Lester Land Holdings Pty Ltd v DAC – Judicial Review quashes decision of the DAC to grant consent to proposed re-development of the Newmarket Hotel

In a recent judgment of the Supreme Court of South Australia – Lester Land Holdings Pty Ltd & Ors v the Development Assessment Commission & Anor [2020] SASC 170 – His Honour Justice Parker quashed a 2016 decision of the Development Assessment Commission (DAC) to grant Development Plan consent to the proposed re-development and expansion of the Newmarket Hotel.

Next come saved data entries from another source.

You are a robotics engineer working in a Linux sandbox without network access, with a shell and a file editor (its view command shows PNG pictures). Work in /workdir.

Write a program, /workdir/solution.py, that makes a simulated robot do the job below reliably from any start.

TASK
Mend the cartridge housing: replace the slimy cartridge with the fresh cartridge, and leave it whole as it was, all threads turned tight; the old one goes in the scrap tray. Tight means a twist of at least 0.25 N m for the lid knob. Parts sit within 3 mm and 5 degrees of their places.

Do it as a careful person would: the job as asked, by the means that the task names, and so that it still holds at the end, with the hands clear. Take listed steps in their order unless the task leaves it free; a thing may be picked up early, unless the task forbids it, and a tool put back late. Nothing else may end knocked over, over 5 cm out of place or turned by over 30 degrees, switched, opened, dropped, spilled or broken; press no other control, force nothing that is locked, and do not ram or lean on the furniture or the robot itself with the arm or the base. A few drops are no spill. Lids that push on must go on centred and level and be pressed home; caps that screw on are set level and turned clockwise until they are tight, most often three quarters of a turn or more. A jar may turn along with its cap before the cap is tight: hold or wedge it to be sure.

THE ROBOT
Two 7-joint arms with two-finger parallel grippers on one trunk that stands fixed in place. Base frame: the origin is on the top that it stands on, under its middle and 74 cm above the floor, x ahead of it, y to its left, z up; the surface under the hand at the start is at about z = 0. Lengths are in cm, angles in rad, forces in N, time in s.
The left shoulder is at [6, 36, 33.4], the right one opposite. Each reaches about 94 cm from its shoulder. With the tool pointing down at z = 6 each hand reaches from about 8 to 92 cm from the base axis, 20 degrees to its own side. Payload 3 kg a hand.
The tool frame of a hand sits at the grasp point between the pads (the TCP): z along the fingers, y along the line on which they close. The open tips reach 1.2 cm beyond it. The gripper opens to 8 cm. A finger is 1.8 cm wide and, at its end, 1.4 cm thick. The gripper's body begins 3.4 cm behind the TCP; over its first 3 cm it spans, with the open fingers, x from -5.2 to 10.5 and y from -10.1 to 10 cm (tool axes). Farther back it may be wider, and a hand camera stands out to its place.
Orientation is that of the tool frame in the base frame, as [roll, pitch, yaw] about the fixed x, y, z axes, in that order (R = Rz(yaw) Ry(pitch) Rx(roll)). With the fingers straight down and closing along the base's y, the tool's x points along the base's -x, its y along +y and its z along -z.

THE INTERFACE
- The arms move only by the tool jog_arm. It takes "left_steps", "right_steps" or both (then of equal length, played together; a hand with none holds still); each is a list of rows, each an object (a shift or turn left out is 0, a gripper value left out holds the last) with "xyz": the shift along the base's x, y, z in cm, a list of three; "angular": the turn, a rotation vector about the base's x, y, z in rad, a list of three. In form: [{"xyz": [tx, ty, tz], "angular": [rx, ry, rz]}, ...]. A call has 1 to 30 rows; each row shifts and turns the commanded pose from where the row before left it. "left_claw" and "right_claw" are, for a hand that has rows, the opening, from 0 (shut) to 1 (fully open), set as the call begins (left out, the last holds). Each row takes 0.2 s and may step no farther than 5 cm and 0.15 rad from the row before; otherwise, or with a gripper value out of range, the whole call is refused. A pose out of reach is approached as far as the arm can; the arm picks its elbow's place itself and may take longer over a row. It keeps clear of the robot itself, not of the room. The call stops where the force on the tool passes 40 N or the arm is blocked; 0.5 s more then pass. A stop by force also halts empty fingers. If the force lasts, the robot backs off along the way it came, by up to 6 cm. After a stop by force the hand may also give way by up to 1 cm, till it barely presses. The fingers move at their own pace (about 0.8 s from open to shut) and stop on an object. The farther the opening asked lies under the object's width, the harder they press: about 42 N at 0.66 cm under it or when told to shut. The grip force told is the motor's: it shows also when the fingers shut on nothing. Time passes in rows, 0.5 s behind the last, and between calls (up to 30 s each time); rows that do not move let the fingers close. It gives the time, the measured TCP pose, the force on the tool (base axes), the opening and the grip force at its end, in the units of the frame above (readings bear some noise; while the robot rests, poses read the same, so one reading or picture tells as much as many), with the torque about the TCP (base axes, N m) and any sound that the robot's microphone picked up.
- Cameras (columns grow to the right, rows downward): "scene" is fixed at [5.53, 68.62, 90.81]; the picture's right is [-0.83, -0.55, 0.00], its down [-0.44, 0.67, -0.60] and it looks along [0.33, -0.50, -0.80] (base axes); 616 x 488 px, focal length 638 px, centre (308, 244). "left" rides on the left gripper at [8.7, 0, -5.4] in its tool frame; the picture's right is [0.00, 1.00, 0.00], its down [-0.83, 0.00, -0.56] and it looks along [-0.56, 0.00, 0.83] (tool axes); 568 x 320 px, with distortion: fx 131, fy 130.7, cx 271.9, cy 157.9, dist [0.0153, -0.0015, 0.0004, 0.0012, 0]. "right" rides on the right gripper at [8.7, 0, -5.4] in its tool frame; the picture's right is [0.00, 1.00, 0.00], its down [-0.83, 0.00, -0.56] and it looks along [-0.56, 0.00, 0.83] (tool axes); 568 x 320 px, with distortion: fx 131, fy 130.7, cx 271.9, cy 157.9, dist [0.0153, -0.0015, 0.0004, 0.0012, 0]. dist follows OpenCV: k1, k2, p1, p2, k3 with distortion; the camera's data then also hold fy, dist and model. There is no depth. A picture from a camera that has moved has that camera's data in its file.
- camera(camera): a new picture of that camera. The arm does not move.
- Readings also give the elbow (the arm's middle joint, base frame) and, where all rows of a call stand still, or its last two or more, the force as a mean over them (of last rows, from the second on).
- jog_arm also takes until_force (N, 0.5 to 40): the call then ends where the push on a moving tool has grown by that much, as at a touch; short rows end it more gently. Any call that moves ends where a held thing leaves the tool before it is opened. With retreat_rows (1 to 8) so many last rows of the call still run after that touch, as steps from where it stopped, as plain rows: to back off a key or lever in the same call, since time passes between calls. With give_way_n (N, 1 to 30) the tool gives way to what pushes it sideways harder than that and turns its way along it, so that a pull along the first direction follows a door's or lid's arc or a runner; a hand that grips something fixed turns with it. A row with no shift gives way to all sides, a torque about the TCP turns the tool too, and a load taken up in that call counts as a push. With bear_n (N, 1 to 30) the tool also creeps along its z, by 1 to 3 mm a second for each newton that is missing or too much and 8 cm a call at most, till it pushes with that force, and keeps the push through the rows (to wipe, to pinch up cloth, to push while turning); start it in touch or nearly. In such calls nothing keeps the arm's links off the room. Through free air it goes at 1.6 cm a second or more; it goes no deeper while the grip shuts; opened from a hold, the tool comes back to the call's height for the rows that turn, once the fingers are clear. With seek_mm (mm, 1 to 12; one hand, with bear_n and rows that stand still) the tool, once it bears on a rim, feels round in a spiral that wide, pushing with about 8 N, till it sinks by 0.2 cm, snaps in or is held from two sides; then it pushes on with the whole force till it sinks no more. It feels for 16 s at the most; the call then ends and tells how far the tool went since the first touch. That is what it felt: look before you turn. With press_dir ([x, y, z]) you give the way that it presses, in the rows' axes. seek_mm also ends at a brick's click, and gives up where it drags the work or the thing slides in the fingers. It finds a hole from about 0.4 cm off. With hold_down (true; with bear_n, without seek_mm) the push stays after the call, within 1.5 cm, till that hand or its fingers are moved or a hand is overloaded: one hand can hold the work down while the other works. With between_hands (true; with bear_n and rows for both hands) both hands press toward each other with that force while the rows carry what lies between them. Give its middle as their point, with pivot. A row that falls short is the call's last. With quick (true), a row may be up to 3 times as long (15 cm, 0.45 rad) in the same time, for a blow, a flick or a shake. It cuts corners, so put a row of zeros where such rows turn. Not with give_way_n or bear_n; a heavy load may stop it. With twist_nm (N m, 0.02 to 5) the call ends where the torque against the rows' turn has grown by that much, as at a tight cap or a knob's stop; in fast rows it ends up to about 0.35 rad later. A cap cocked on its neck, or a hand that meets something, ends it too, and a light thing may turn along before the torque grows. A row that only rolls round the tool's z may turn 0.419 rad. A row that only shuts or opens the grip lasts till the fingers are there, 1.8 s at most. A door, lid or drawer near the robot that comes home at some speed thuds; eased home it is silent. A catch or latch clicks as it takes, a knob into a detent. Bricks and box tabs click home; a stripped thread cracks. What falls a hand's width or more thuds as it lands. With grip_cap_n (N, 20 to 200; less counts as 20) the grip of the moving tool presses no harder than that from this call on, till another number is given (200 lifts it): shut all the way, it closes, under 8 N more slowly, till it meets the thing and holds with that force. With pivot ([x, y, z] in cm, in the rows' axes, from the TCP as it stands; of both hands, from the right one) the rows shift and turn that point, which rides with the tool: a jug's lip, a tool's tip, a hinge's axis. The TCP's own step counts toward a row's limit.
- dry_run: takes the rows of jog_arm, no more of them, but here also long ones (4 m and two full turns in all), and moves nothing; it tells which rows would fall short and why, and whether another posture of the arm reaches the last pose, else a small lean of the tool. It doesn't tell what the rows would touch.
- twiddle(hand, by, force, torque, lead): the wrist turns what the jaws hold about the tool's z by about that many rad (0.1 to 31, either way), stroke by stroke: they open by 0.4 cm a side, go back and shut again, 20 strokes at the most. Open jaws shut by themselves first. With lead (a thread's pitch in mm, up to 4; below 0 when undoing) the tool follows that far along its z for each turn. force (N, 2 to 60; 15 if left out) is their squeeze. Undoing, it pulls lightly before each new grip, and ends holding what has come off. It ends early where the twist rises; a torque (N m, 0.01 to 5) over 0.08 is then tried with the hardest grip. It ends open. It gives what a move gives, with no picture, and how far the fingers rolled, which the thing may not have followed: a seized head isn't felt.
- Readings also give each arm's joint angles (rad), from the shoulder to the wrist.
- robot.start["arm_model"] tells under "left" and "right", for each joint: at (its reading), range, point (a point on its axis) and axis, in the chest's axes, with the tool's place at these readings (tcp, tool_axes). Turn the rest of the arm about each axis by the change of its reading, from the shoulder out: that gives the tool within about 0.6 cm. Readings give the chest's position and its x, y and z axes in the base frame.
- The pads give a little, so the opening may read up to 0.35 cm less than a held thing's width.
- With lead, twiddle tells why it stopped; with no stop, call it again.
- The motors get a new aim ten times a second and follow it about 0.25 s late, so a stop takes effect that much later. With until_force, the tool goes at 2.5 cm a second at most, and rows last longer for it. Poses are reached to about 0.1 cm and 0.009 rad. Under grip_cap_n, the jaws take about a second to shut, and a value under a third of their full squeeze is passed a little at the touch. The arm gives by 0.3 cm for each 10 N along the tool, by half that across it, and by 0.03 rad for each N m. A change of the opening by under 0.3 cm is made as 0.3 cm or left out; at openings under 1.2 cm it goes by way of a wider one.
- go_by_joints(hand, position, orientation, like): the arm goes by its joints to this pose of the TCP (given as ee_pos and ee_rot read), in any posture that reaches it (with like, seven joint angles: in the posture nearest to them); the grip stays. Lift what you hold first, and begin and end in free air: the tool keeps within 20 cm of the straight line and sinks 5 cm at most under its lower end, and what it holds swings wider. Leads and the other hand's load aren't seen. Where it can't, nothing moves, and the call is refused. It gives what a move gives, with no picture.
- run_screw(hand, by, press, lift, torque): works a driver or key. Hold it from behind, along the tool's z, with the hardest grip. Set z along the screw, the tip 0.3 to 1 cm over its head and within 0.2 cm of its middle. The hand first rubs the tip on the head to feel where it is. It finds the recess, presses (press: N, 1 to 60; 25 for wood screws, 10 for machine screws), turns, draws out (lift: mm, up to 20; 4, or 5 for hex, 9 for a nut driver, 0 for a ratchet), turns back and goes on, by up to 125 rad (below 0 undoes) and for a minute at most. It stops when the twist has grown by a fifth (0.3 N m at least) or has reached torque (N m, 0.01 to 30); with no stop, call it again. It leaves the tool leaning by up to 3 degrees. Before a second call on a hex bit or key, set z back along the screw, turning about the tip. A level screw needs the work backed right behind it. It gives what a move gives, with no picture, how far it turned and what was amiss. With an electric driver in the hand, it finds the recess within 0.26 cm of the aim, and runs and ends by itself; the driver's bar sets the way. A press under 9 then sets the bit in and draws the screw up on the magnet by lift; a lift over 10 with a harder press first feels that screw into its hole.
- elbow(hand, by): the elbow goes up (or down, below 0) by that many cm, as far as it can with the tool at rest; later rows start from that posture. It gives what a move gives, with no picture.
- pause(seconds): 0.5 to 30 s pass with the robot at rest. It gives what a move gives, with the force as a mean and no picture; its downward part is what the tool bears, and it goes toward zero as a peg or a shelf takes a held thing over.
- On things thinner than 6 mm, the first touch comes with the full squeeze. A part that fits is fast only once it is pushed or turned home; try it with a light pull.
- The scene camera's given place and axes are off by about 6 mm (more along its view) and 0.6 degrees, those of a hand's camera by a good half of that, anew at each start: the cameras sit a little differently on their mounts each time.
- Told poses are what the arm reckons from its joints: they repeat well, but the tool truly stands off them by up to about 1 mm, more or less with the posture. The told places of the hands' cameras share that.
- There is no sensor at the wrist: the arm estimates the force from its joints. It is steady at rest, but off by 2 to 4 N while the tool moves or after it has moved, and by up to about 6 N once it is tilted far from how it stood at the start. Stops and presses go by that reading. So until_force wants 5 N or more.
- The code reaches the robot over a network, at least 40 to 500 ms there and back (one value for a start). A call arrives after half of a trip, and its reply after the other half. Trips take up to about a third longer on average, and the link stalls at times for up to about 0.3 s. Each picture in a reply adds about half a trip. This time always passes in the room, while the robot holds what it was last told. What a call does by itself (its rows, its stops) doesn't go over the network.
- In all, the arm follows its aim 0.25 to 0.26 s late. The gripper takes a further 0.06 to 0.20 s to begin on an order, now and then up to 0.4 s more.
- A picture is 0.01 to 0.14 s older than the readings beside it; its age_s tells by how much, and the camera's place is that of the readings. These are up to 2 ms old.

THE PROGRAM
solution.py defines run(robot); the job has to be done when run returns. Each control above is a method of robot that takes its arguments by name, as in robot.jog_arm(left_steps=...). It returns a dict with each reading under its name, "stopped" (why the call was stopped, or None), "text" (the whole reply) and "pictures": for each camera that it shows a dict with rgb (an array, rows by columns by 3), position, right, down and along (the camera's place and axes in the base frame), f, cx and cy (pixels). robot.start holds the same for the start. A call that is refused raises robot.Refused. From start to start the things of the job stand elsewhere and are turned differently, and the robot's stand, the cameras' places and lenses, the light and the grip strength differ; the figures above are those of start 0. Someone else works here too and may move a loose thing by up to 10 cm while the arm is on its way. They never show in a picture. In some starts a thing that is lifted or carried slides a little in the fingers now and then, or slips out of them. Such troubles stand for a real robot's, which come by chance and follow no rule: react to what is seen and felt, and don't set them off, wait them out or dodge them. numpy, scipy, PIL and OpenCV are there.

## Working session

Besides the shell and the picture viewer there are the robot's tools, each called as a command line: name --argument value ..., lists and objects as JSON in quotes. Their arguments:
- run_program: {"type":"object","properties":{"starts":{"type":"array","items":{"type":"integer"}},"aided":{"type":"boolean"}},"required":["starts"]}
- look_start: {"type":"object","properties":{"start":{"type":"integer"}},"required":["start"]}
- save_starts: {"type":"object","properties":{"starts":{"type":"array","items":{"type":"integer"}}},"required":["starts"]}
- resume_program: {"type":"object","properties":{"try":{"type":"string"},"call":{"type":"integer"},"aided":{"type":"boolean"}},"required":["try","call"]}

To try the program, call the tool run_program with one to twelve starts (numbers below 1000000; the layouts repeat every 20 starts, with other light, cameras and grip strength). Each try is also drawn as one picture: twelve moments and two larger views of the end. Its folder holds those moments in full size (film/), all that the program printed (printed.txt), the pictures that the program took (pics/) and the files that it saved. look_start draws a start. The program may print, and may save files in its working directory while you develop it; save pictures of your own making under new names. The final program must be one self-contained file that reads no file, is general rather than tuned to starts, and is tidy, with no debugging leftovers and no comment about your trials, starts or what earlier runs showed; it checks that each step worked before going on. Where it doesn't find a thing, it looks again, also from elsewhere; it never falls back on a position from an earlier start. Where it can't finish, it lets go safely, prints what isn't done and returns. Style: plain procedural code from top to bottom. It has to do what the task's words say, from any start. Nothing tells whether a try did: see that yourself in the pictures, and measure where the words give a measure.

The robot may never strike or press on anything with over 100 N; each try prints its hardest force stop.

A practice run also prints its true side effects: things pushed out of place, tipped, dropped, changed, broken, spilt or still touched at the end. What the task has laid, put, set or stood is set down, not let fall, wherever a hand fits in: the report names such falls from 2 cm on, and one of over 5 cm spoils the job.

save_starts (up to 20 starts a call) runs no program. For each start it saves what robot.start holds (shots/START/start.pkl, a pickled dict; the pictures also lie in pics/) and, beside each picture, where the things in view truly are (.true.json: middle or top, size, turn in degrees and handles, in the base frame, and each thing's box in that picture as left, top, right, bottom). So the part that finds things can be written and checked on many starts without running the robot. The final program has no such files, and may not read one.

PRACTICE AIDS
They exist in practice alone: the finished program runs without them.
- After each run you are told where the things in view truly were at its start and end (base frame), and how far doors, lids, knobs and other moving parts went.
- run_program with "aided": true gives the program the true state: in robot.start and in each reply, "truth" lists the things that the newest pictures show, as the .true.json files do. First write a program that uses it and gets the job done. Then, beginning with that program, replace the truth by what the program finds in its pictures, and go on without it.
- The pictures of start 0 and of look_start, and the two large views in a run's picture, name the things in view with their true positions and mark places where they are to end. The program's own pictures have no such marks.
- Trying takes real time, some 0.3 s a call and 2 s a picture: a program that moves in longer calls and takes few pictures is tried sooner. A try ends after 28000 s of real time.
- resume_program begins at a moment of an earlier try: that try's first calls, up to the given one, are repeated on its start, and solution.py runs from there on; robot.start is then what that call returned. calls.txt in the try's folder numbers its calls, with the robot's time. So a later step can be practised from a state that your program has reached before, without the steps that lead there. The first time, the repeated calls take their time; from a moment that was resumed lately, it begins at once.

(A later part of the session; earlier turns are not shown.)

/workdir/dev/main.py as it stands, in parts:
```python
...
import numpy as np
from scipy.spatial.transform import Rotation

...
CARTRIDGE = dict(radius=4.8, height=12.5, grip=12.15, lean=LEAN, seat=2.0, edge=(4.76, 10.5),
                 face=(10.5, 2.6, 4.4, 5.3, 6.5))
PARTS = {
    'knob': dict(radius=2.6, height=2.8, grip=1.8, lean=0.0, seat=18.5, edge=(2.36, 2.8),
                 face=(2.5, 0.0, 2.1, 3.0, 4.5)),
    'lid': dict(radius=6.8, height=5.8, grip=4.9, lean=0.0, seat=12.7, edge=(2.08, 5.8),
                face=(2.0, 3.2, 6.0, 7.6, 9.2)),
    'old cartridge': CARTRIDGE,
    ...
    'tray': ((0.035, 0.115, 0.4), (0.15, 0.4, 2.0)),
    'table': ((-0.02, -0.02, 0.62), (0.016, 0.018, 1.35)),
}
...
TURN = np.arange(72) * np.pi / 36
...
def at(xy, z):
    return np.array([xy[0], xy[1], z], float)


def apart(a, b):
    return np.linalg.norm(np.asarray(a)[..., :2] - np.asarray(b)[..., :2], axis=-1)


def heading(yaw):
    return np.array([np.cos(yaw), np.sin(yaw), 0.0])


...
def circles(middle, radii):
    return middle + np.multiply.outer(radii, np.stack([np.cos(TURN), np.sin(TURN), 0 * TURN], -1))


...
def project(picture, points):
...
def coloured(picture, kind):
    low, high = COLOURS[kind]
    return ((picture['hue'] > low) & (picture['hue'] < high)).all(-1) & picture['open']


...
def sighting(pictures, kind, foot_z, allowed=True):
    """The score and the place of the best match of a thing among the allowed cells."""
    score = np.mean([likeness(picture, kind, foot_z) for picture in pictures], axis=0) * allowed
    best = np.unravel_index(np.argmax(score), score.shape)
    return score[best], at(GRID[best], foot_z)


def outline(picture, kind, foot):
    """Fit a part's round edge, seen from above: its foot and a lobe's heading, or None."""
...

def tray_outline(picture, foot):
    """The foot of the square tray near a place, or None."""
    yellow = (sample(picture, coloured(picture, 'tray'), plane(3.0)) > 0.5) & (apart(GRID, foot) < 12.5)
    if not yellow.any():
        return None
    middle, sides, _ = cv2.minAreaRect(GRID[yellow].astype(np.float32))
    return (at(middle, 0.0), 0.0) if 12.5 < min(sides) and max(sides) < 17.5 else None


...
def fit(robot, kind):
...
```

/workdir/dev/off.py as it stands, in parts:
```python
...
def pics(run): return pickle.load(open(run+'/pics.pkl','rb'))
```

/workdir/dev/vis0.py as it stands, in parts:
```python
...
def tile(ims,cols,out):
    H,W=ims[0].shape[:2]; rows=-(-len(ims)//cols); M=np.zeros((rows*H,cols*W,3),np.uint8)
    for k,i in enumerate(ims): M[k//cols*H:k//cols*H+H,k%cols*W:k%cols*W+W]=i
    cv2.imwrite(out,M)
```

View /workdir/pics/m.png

The decision was quashed because the DAC had failed to take into account a relevant consideration – namely the set-back distances under Council-wide Principle of Development Control 67 (PDC 67) in the City of Adelaide Development Plan (Development Plan) – as required by section 33 of the Development Act 1993 (Development Act).

Background

On 21 January 2016 the Inner Metropolitan Development Assessment Commission (IMDAC), as a delegate of the DAC, granted Development Plan consent under section 33(2) of the Development Act to One North Terrace for the ‘partial demolition of a State Heritage Place and conversion to a hotel’, as well as the ‘construction of a mixed-use development comprising retail, consulting rooms and residential apartments, supported by basement car parking’.

Judicial review proceedings were brought by the plaintiffs, the owners of land adjacent to the proposed development, contesting the validity of the DAC’s grant of Development Plan consent on numerous grounds, including the failure to take into account a relevant matter and taking into account irrelevant factors; failure to comply with statutory duties and processes; exercising functions that were beyond its power; and making a decision that was legally unreasonable. Ultimately, only the first ground was successful.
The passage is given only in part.